Badut didefinisikan sebagai pelawak pada sebuah sirkus, pementasan, atau acara lainnya. Ciri khas badut terdapat

pada riasan yang berlebihan, baik berupa kostum atau riasan wajah serta gayanya yang lucu dan menarik

(Nugroho et al, 2020: 42). Sitompol (2017: 22) mengemukakan selain membuat tertawa semua orang melalui pertunjukkan mereka, badut juga mengamen di jalanan.Maraknya aktivitas tersebut pada akhirnya memberikan doktrin kepada masyarakat bahwa profesi badut merupakan pekerjaan yang identik dengan pengamen atau penghibur

jalanan, sehingga badut dianggap rendah dan murahan, seperti halnya visual pada lagu Ndas Gerih adalah jenis badut

karakter atau pengamen. Hal itu dikuatkan dengan ilustrasi kedua badut menghibur setiap orang yang dijumpainya untuk kemudian diberikan imbalan berupa uang. Penampilan badut dalam video klip berkaitan erat dengan nilai ekonomi mengingat badut diposisikan sebagai profesi untuk mendapatkan sejumlah uang terutama oleh kalangan ekonomi lemah.

 

Tradisi Kenduri:

Surjono (dalam Susanti, 2017: 490) memberikan definisi kenduri atau bancakan adalah tradisi selamatan atau

do’abersama dengan dipimpin oleh tokoh agama atau pemuka adat serta mengundang para kerabat dan tetangga.

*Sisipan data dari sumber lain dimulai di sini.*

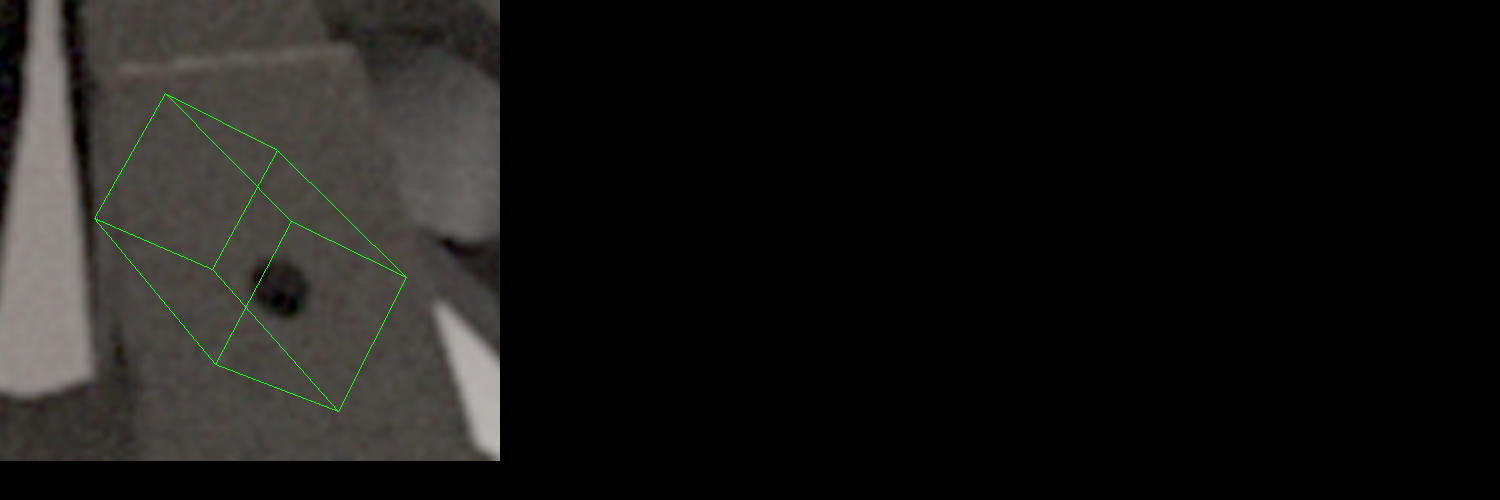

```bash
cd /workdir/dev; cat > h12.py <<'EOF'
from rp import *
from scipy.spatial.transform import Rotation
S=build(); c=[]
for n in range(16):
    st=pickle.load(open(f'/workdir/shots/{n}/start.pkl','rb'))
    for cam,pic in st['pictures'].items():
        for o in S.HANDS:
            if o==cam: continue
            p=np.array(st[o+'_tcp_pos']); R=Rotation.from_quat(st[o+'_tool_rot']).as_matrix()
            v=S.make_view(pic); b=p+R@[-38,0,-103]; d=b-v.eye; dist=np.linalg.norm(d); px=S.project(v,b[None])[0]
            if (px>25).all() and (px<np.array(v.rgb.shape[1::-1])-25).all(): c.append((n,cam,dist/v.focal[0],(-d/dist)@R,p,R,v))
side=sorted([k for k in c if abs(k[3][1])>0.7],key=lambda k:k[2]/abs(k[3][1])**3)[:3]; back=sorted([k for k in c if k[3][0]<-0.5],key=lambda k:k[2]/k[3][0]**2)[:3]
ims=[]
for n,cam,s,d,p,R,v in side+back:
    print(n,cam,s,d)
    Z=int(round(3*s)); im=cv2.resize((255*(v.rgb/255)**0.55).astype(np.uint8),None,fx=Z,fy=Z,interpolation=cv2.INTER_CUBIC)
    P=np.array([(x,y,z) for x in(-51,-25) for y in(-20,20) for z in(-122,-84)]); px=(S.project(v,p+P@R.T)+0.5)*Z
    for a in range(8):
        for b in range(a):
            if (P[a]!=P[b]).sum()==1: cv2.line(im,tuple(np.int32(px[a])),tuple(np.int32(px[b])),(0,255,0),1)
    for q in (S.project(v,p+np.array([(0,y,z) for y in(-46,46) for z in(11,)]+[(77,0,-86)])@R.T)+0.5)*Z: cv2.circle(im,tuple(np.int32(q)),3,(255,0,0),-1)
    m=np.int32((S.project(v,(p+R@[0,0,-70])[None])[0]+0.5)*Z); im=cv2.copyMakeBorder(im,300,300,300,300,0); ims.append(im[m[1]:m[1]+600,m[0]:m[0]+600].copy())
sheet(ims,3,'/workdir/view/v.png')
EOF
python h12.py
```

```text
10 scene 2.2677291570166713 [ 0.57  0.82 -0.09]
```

Hidangan khas pada upacara kenduri adalah sajian tumpeng beserta lauk pelengkap yang nantinya dibagikan

kepada para tamu undangan. Kenduri dilakukan dalam rangka iringan hidup seseorang (kehamilan, kelahiran, khitan,

perkawinan, kematian), bersih desa, hari besar Islam, dan disaat selo (S. W. Sari,2012: 4). Ilustrasi pada lagu Ndas Gerih

yang memperlihatkan Denny Caknan berdoa dengan beberapa orang di sekelilingnya dan sajian tumpeng di tengahnya. Hal itu merupakan bentuk distribusi informasi budaya karena konsensus masyarakat menyepakati bahwa tanda orang berdoa dan sajian tumpeng bermakna tradisi kenduri. Tradisi kenduri yang dilestarikan masyarakat menunjukkan solidaritas masyarakat yang kental. Kenduri mencerminkan situasi guyub masyarakat.Kerukunan dan solidaritas masyarakat yang didasarkan pada nilai-nilai persaudaraan diperkuat melalui kegiatan dengan melibatkan berbagai komponen masyarakat.

 

Islamisasi Lagu:

Sistem religi menjadi nilai budaya tertinggi yang mencakup sistem keyakinan kepada kekuatan di luar manusia, penganut agama, dan sistem upacara keagamaan (Fudiyartanto, 2012: 328). Simbol-simbol tertentu dapat

merepresentasikan esensi sebuah agama, seperti agama Islam yang identik dengan jilbab, pakaian gamis/koko, sarung, dan peci/kopyah. Atribut keagamaan menjadi bentuk identitas sekaligus komunikasi non verbal (Armiah, 2004: 282). Abdul Fattah (dalam Sanusi, 2018: 84) berpendapat bahwasannya memakai kopyah mengandung makna simbolis dan

nilai sakral yang tinggi, bahkan pada komunitas santri NU memakai kopyah seolah menjadi kewajiban. Visual pada

bait ketiga lagu Ndas Gerih mengandung arti penganut agama Islam. Hal itu dicermati dari komunikasi non verbal

berupa orang-orang memakai sarung, peci, dan baju koko sebagai simbol yang mencerminkan nilai-nilai agama Islam.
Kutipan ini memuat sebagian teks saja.